You may want to use ftp.nlst() instead of ftp.retrlines(). It will give you exactly what you want.

If you can't, read the following :

Generators for sysadmin processes

In his now famous review, Generator Tricks For Systems Programmers An Introduction, David M. Beazley gives a lot of receipes to answer to this kind of data problem with wuick and reusable code.

E.G :

# empty list that will receive all the log entry
log = [] 
# we pass a callback function bypass the print_line that would be called by retrlines
# we do that only because we cannot use something better than retrlines
ftp.retrlines('LIST', callback=log.append)
# we use rsplit because it more efficient in our case if we have a big file
files = (line.rsplit(None, 1)[1] for line in log)
# get you file list
files_list = list(files)

Why don't we generate immediately the list ?

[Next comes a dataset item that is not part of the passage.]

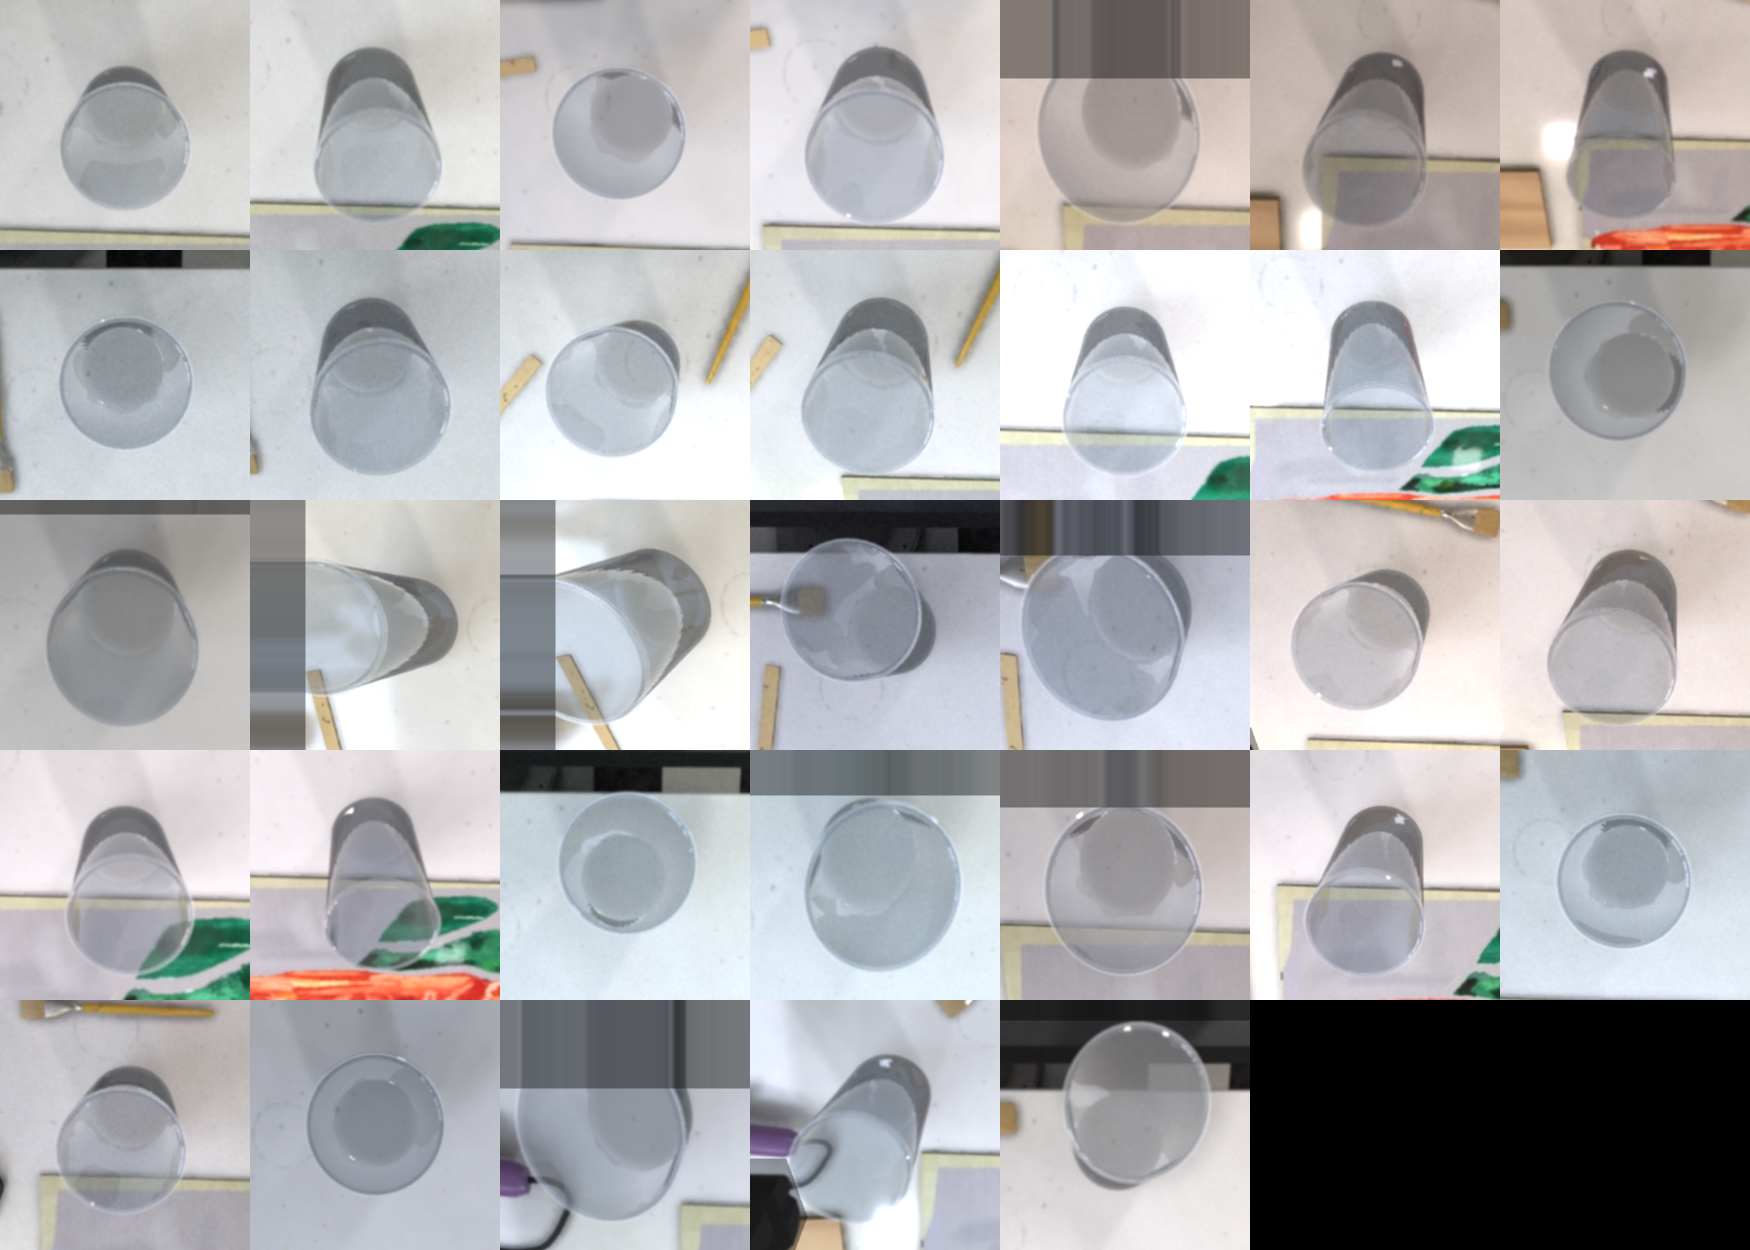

Well, it's because doing it this way offer you much flexibility : you can apply any intermediate generator to filter files before turning it into files_list : it's just like pipe, add a line, you add a process without overheat (since it's generators). And if you get rid off retrlines, it still work be it's even better because you don't store the list even one time.

EDIT : well, I read the comment to the other answer and it says that this won't work if there is any space in the name.

Cool, this will illustrate why this method is handy. If you want to change something in the process, you just change a line. Swap :

files = (line.rsplit(None, 1)[1] for line in log)

and

# join split the line, get all the item from the field 8 then join them
files = (' '.join(line.split()[8:]) for line in log)

Ok, this may no be obvious here, but for huge batch process scripts, it's nice :-)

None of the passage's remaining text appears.